Auch Hillary Clinton – so die Vermutung und Befürchtung vieler WählerInnen – wird nichts Grundlegendes ändern. Also wird die soziale Ungleichheit noch mehr zunehmen, alles wird ein bisschen schlimmer, und in vier Jahren sind die Leute noch wütender. Clinton ist fraglos qualifiziert und vielleicht wird sie eine großartige Präsidentin. Aber sie glaubt eben, dass alles durch Bildung zu lösen ist und eine Umverteilung nicht nötig ist.

Nicht nur Europa wird seit einiger Zeit rechtspopulistisch aufgemischt. Auch in den USA will der Rechtspopulist Trump die Verhältnisse umstürzen. Die Republikaner haben einen exzentrischen Milliardär als Präsidentschaftskandidaten aktzeptiert, dem noch letztes Jahr wenige auch nur die geringste Chance gegeben hätten. Seine Nomination ist faktisch eine Kapitulation des traditionellen republikanischen Partei-Establishments. Auch wenn er knapp von Hillary Clinton geschlagen werden sollte: Der rechtspopulistische Angriff wird tiefe Strukturveränderungen nicht nur in der republikanischen Partei hinterlassen.

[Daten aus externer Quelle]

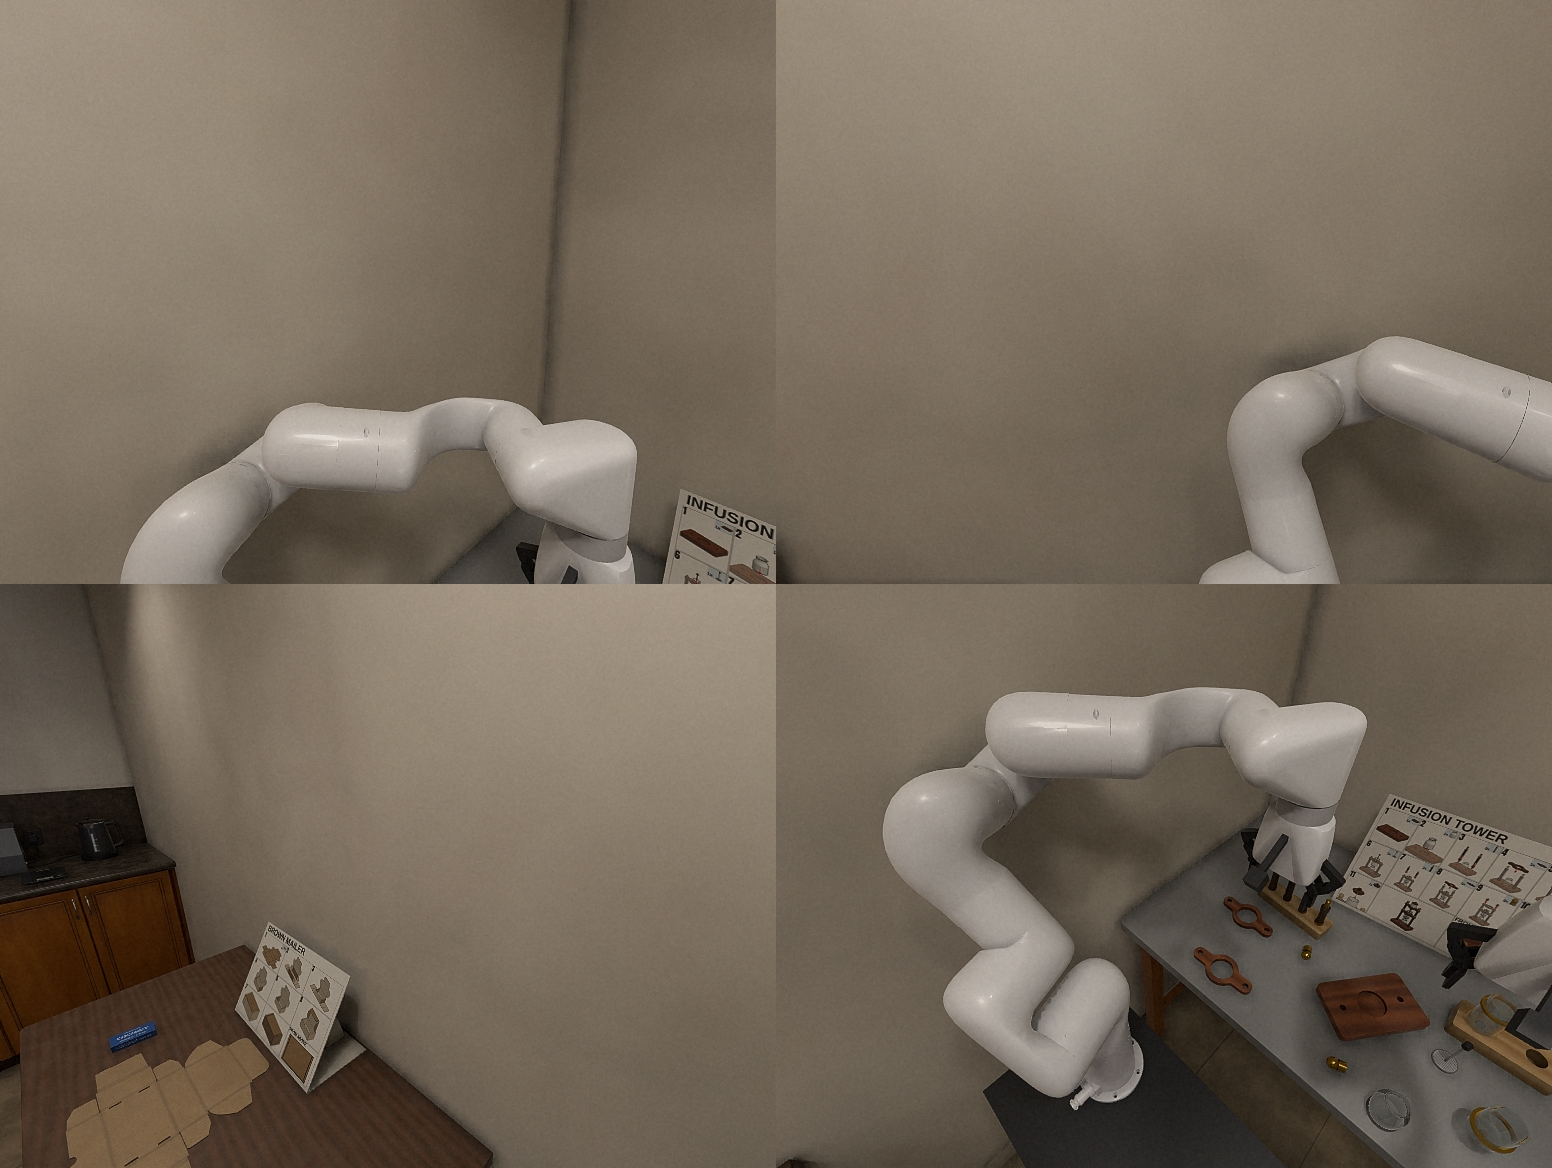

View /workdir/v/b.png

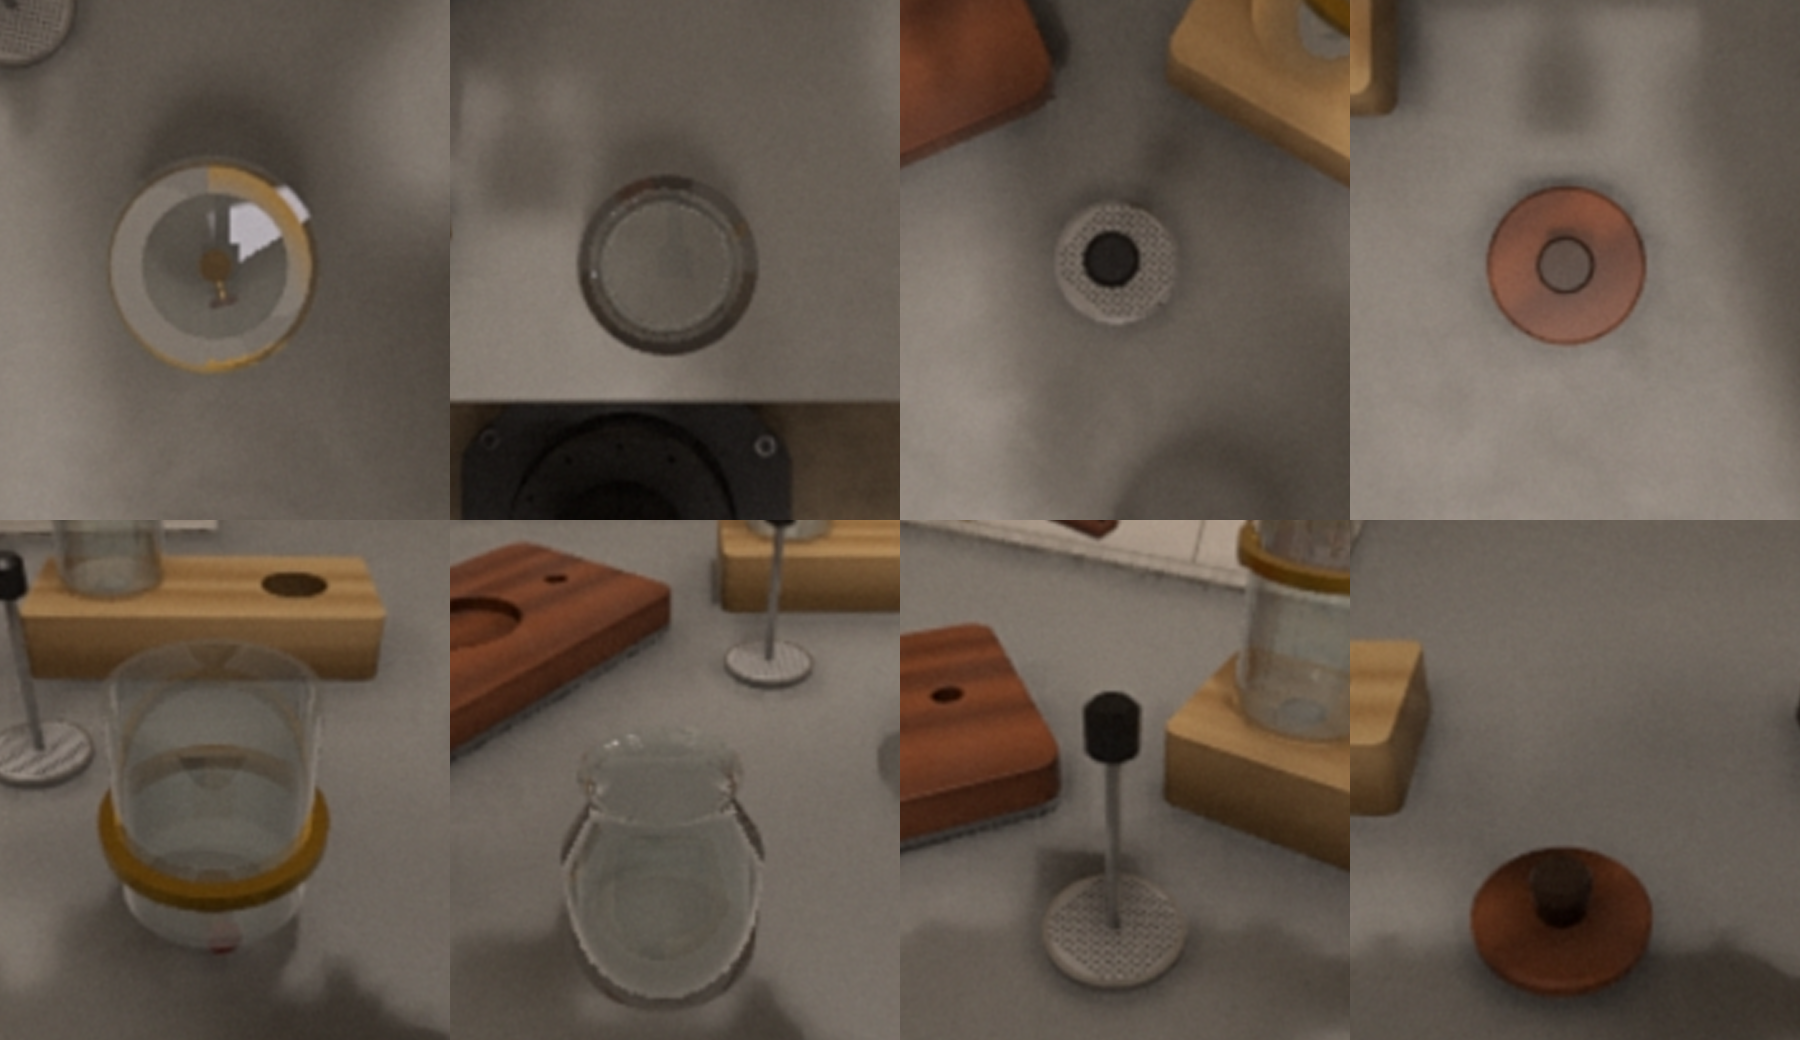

Hillary Clinton ist gegen eine linke Protestbewegung unter Bernie Sanders nominiert worden. Nicht nur bei den Anhängern von Sanders sind kaum überzeugende Argumente für eine Präsidentin Clinton festzustellen. Es sind allein die Alpträume einer möglichen Trump-Präsidentschaft, die die Demokraten zur Verständigung auf das Mitglied des politischen Establishments, die frühere First Lady und Außenministerin, bewegt haben. Die Überzeugungen vieler Parteiaktivisten stehen deutlich weiter links. Hillary Clinton mag knapp den anstehenden Wahlmarathon für sich entscheiden, die unterliegenden Probleme wären damit nicht gelöst.

[1] »In seinem Buch ... beobachtet Thomas Frank, wie die Mittellosen [in Kansas], diesem Staat im Herzen der USA mit Bedrohungen wie Arbeitslosigkeit, mangelnder Krankenversicherung und wachsender privater Verschuldung umgehen. Abtreibungen oder Homo-Ehen zu verhindern, scheint irgendeine Art von Lösung darzustellen; wirtschaftliche Fragen werden in kulturelle übersetzt. Wie die pensionierten Gewerkschaftsfunktionäre im Fanelli's, die sich nach der New Yorker Arbeiterklassenpolitik im Gefolge der Weltwirtschaftskrise sehnen, greift Frank zur Kategorie des ›falschen Bewusstseins‹, um die aktuellen Entwicklungen zu erklären.« Richard Sennet: Wie den Amerikanern das eigene Land unheimlich wird. Droht den USA ein sanfter Faschismus? in: Tagesspiegel vom 2.11.2004.
[2] Siehe auch Thomas Frank: Listen, Liberal – Or, What Happened to the Party of the People? Henry Holt/Metropolitan Books, New York 2016.